Unauthenticated symmetric encryption modes are PROHIBITED unless wrapped in a separate Message Authentication Code (MAC) over the ciphertext (and any associated data). The prohibited modes are CBC, CTR, OFB, CFB, ECB, and any mode that does not produce an authentication tag covering the ciphertext bytes.

## Why

Unauthenticated ciphertext is malleable. Bit-flips in the ciphertext are silently undetectable on decrypt, and any error path that distinguishes "padding error" from "authentication error" leaks plaintext through a padding oracle. CBC is the canonical example: bit-flips in the IV deterministically corrupt the first plaintext block, and CBC's PKCS#7 padding has produced real padding-oracle attacks against TLS, JWE, and many custom protocols.

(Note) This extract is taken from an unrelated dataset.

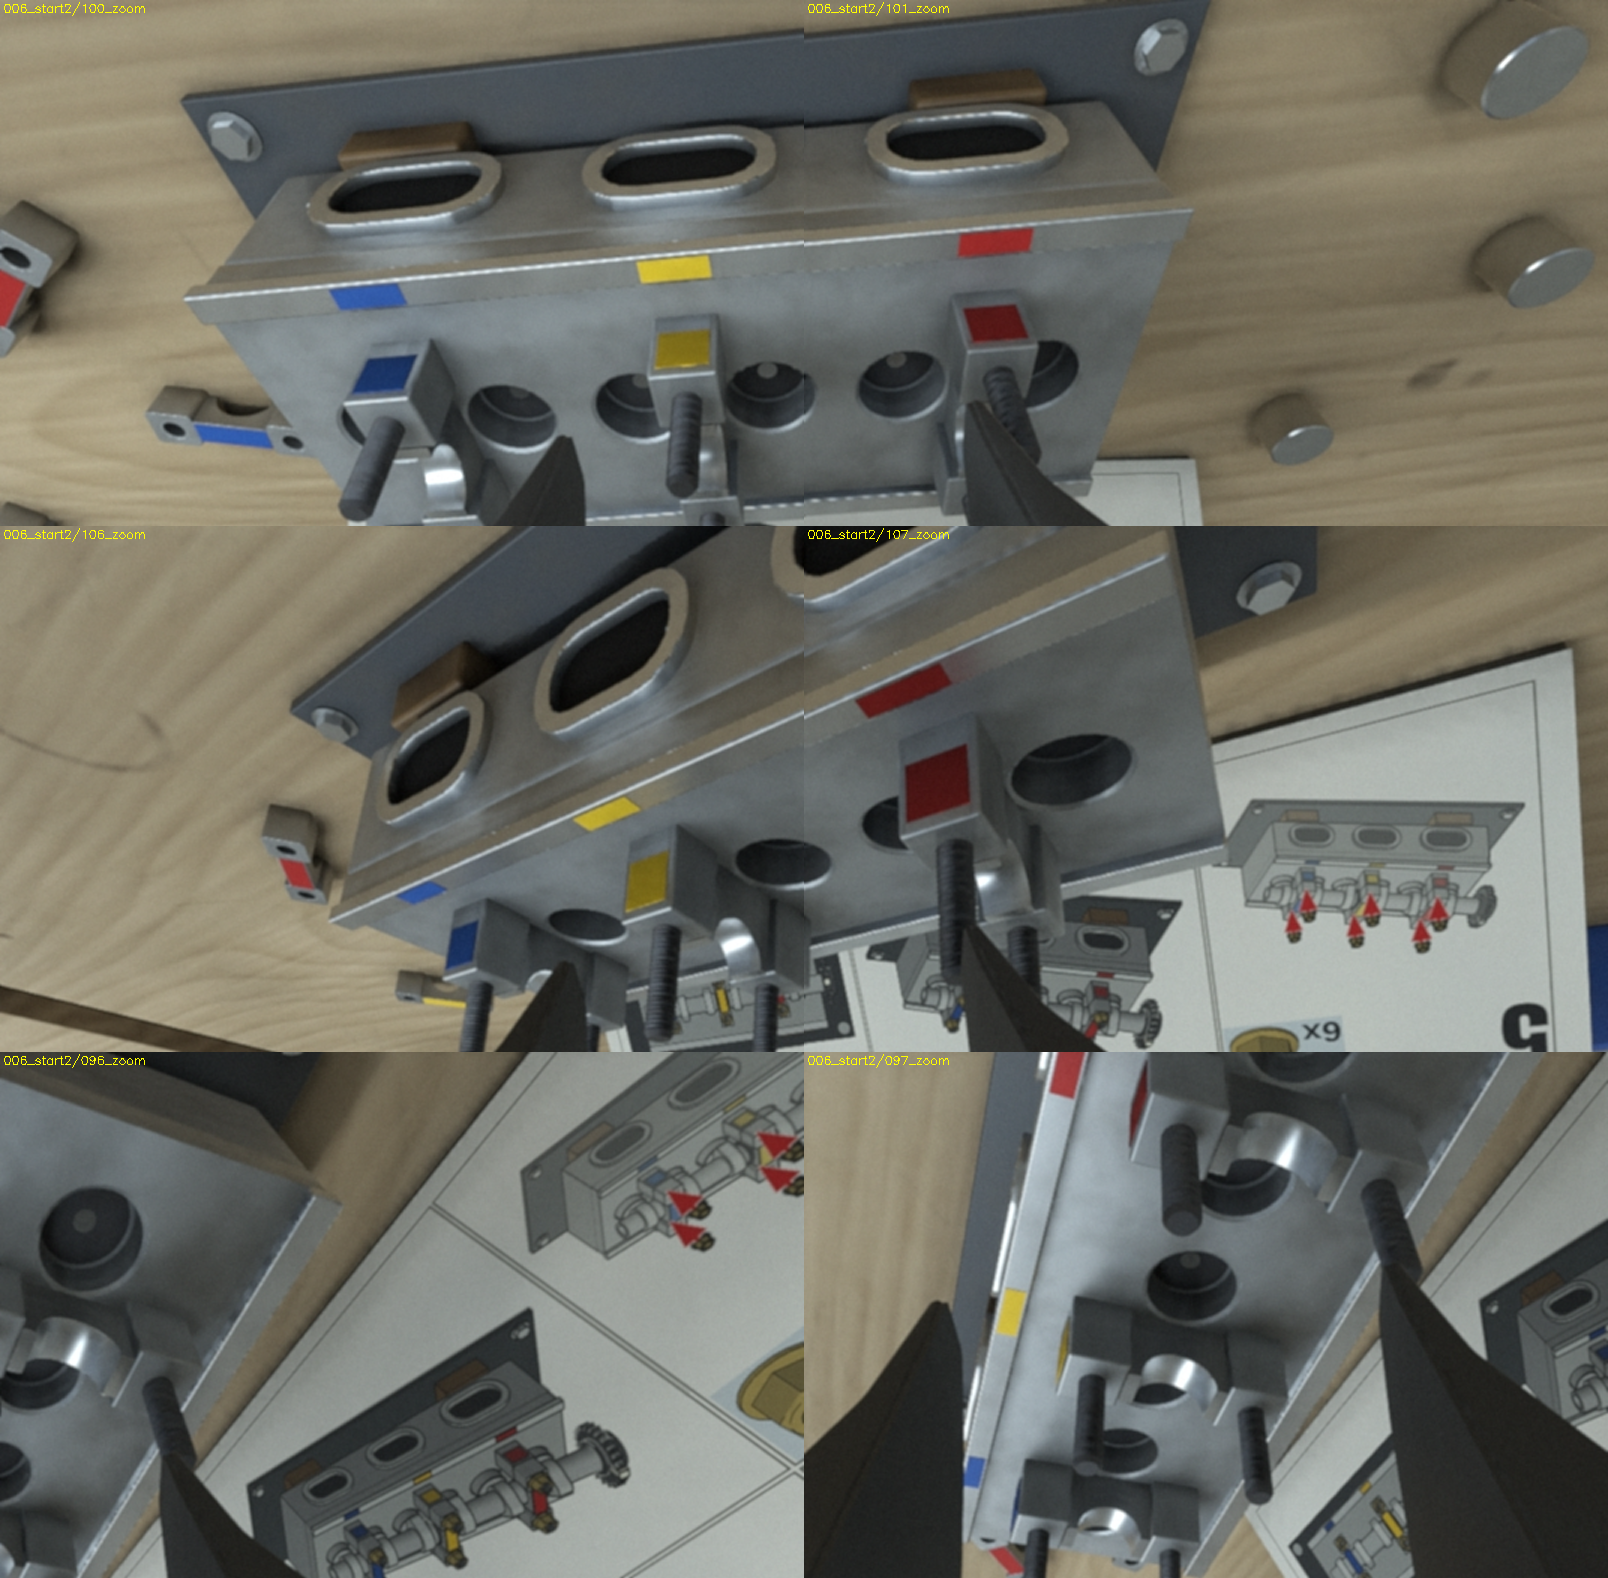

Authenticated Encryption with Associated Data (AEAD) modes — GCM, ChaCha20-Poly1305, AES-GCM-SIV, OCB — produce a tag that detects any modification, eliminating both attacker classes in a single primitive.

Source: review finding B1 (2026-05-03 gap analysis).

## How to apply

### Detection

Grep patterns indicating likely violation:

- `aes-256-cbc`, `aes-128-cbc`, `aes-cbc` (any context — config, code, command line)
- `aes-256-ctr`, `aes-128-ctr` without a paired `HMAC` call
- `Cipher(...AES, MODE_CBC...)` (Python `cryptography`/PyCryptodome)
- `crypto.createCipheriv("aes-256-cbc", ...)` (Node.js)
- `openssl enc -aes-*-cbc` (shell, build scripts, Makefiles)
- `EVP_aes_256_cbc()`, `EVP_aes_256_ctr()` without `EVP_MAC` paired

Also flag:

- AEAD mode followed by truncation of the tag — defeats the construction
- AEAD mode where the AAD is empty and the data has format that needs binding (version byte, recipient identity, etc.)

### Remediation

**Preferred**: switch to an AEAD mode.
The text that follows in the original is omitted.